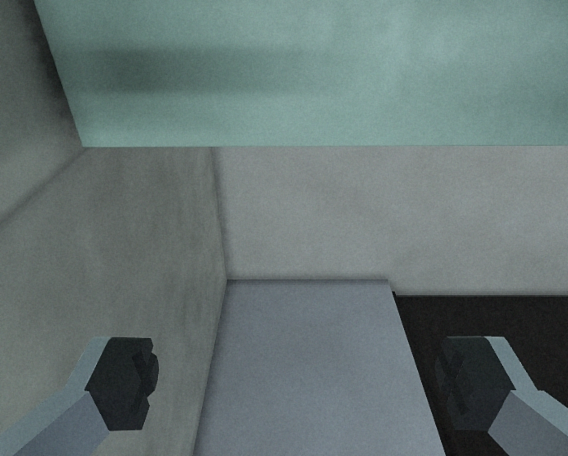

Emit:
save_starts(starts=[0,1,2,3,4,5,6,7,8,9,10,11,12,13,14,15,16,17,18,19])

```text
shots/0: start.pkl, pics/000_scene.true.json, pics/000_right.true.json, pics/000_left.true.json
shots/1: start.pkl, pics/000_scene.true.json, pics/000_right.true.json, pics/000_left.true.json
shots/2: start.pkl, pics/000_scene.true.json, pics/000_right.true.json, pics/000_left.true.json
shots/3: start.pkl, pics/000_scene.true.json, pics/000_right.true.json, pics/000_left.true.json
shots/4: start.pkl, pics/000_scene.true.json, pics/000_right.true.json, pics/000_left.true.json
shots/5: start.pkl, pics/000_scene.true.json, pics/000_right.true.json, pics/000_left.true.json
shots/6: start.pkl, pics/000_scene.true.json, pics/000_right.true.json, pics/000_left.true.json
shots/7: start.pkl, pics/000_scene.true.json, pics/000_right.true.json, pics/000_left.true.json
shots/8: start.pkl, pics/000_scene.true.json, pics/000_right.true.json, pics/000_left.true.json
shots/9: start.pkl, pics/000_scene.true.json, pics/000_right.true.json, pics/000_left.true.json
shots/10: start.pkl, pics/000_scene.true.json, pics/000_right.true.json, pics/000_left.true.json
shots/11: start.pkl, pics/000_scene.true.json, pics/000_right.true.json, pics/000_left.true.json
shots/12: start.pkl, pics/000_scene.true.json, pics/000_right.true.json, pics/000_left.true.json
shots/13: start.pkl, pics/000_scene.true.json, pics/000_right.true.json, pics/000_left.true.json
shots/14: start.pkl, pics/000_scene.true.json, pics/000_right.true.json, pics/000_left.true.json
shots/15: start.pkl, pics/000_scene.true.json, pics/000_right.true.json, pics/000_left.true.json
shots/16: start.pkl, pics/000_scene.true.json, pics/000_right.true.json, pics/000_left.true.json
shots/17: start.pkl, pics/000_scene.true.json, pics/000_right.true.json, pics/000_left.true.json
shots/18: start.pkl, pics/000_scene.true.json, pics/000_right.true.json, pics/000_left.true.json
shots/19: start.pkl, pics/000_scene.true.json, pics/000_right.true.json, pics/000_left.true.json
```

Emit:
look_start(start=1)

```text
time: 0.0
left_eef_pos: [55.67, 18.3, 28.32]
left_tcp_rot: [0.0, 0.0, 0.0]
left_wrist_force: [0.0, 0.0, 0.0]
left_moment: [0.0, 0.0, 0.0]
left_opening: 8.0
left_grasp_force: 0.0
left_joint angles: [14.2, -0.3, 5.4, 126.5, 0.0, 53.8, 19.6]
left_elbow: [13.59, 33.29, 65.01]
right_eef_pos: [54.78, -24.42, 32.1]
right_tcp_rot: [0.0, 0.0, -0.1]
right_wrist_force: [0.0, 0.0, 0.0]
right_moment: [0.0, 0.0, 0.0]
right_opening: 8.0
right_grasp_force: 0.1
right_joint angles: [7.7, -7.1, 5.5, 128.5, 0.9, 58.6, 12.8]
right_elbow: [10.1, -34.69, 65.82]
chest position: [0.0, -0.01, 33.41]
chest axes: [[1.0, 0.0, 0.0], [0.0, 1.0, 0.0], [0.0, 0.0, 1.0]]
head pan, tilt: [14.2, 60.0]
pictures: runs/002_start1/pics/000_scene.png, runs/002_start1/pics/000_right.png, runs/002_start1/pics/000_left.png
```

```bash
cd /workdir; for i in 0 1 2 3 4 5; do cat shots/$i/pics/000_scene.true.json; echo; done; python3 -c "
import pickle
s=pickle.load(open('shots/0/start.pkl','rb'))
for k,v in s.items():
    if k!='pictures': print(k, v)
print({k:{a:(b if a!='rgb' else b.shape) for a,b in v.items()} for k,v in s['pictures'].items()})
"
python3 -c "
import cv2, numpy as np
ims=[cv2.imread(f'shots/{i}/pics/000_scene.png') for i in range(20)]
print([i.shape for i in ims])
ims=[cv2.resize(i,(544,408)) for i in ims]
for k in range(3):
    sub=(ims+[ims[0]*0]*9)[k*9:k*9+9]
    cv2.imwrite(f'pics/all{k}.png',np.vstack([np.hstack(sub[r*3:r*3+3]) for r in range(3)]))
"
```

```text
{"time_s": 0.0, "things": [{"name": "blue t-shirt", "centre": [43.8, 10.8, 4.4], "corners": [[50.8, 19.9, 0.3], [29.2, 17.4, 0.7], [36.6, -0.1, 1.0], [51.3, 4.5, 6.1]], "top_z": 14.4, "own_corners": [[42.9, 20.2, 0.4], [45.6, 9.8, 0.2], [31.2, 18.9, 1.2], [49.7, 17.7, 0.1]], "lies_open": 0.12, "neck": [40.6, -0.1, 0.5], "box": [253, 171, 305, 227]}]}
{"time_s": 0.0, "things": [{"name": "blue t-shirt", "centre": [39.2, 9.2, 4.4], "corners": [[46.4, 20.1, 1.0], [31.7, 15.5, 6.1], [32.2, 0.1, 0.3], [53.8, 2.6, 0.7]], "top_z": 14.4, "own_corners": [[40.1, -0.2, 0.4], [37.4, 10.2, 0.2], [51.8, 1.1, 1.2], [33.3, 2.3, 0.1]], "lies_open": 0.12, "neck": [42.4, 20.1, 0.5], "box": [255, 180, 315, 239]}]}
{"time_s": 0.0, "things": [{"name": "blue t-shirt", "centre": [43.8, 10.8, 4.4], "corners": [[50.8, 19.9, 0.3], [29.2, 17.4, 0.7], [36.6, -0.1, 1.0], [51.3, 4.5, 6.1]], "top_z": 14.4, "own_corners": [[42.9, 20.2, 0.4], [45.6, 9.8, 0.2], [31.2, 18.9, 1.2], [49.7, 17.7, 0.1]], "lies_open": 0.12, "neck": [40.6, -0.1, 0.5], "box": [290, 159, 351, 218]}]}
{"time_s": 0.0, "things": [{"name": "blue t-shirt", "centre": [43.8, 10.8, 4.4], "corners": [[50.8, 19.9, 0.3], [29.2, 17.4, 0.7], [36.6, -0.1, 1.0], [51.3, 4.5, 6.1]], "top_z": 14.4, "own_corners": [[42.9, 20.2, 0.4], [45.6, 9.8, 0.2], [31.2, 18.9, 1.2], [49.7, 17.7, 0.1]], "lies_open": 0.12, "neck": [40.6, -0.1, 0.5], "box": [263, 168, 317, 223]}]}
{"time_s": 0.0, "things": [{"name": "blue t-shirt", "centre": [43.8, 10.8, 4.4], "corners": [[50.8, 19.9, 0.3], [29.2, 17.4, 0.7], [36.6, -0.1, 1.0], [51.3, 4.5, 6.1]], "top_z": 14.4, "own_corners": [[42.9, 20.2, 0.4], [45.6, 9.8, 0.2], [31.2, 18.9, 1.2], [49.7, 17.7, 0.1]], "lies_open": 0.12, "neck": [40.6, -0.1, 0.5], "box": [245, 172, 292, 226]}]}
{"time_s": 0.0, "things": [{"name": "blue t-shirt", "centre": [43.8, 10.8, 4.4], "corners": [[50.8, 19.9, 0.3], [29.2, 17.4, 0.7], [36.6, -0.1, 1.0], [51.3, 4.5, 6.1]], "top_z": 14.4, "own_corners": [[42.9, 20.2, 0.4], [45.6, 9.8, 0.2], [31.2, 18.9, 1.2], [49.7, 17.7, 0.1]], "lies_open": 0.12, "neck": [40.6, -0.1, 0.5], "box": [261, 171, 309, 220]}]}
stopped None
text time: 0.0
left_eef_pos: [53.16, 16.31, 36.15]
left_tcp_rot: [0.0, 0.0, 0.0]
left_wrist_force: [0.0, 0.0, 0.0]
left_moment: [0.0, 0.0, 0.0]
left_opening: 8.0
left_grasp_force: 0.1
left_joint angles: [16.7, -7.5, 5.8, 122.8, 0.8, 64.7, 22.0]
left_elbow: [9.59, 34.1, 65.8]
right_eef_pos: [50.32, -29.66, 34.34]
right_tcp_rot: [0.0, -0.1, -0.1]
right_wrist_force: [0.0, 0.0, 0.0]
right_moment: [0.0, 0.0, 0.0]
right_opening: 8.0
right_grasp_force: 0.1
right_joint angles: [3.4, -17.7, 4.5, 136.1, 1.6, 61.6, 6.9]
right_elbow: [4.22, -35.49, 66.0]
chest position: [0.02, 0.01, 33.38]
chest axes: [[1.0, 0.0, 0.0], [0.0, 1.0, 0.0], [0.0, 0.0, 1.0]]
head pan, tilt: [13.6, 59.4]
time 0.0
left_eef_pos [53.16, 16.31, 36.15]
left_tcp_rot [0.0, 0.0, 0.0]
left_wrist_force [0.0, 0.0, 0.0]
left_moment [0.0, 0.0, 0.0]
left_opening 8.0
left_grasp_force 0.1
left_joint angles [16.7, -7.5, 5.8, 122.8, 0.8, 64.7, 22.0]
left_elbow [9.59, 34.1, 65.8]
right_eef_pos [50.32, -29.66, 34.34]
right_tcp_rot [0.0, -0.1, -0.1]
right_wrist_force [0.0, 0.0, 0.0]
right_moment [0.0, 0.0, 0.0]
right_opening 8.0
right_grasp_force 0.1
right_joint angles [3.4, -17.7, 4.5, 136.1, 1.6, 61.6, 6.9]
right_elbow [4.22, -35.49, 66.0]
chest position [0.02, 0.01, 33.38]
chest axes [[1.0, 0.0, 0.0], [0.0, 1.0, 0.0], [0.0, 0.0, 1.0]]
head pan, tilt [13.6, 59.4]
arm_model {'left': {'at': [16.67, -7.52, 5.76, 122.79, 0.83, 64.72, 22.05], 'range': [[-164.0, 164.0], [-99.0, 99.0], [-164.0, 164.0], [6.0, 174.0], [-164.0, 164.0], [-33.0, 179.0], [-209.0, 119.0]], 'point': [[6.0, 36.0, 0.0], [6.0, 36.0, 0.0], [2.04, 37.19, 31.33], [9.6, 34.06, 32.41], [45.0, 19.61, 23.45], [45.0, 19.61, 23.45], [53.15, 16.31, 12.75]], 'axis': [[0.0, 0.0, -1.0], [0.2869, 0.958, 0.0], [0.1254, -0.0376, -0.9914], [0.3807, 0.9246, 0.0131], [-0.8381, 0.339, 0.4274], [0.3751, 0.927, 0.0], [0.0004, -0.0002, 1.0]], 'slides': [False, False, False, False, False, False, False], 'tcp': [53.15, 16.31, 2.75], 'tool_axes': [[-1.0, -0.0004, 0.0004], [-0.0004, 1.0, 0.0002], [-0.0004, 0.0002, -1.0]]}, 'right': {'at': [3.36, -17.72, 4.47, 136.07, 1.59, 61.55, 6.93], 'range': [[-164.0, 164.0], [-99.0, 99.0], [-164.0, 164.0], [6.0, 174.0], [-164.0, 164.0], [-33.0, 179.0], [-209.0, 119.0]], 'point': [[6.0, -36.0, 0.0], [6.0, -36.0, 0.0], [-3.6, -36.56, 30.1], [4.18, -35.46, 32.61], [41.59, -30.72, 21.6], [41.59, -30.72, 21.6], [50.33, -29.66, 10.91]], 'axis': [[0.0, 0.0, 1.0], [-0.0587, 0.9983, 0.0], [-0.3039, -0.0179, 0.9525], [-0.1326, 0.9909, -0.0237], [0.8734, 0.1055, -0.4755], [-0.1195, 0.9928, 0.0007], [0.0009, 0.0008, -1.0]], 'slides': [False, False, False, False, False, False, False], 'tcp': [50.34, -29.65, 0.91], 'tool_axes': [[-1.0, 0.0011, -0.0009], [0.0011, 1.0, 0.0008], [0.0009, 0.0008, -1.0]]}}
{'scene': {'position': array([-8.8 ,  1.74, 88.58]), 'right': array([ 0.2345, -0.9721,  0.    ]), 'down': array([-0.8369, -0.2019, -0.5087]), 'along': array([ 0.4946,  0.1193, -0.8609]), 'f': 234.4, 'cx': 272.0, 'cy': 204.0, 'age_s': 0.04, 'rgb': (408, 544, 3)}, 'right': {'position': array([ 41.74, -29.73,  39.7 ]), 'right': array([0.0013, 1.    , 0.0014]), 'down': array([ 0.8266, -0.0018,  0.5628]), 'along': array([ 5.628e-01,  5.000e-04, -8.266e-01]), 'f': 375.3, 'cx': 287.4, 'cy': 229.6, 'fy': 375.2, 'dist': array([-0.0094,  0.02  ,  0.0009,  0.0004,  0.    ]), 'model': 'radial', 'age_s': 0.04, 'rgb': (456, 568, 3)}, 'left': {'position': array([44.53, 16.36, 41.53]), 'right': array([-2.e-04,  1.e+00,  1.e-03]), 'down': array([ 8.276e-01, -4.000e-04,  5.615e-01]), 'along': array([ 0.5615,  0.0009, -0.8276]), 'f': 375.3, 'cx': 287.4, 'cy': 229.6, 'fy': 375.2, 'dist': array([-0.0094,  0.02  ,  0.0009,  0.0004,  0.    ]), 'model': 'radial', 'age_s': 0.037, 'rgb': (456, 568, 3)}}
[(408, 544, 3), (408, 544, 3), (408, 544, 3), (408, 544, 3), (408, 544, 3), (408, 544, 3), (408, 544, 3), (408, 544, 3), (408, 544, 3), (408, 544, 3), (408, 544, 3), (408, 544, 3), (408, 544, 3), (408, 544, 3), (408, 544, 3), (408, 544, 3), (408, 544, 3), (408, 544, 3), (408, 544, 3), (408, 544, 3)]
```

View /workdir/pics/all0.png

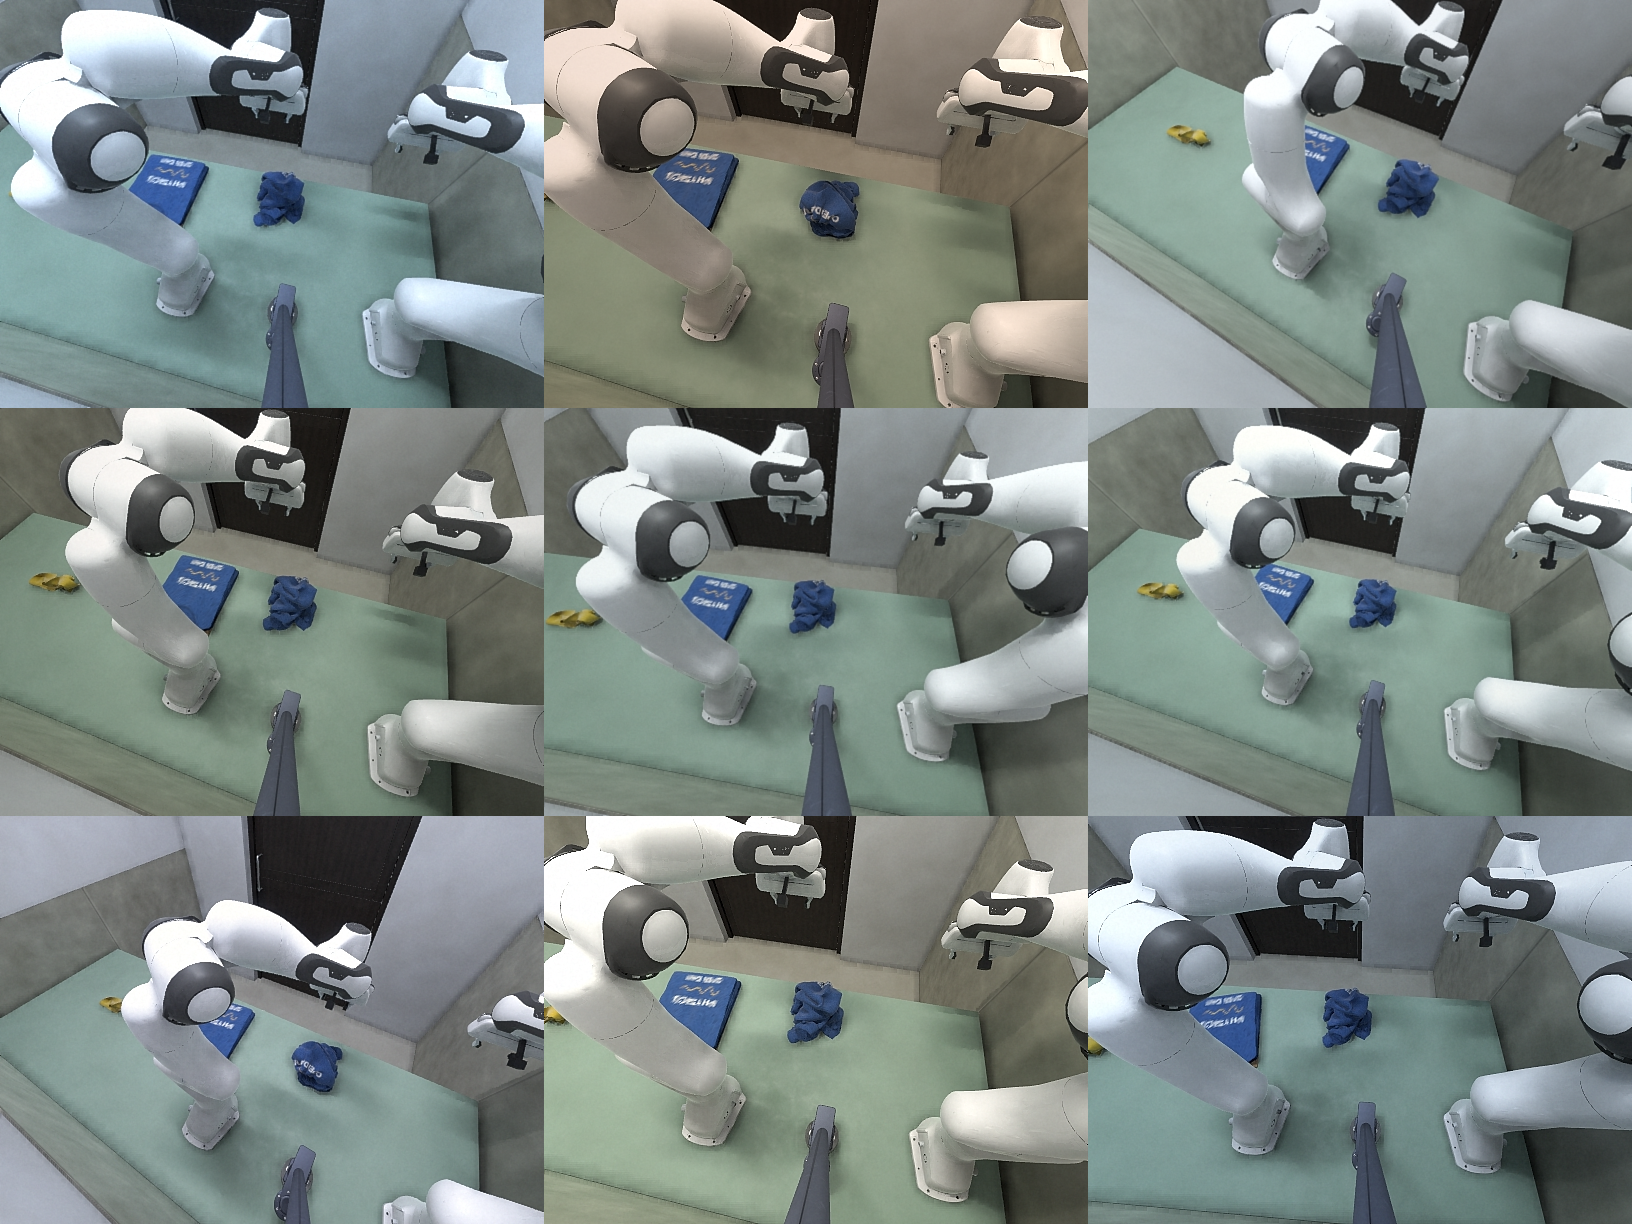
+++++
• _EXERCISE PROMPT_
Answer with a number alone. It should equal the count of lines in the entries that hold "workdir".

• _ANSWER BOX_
2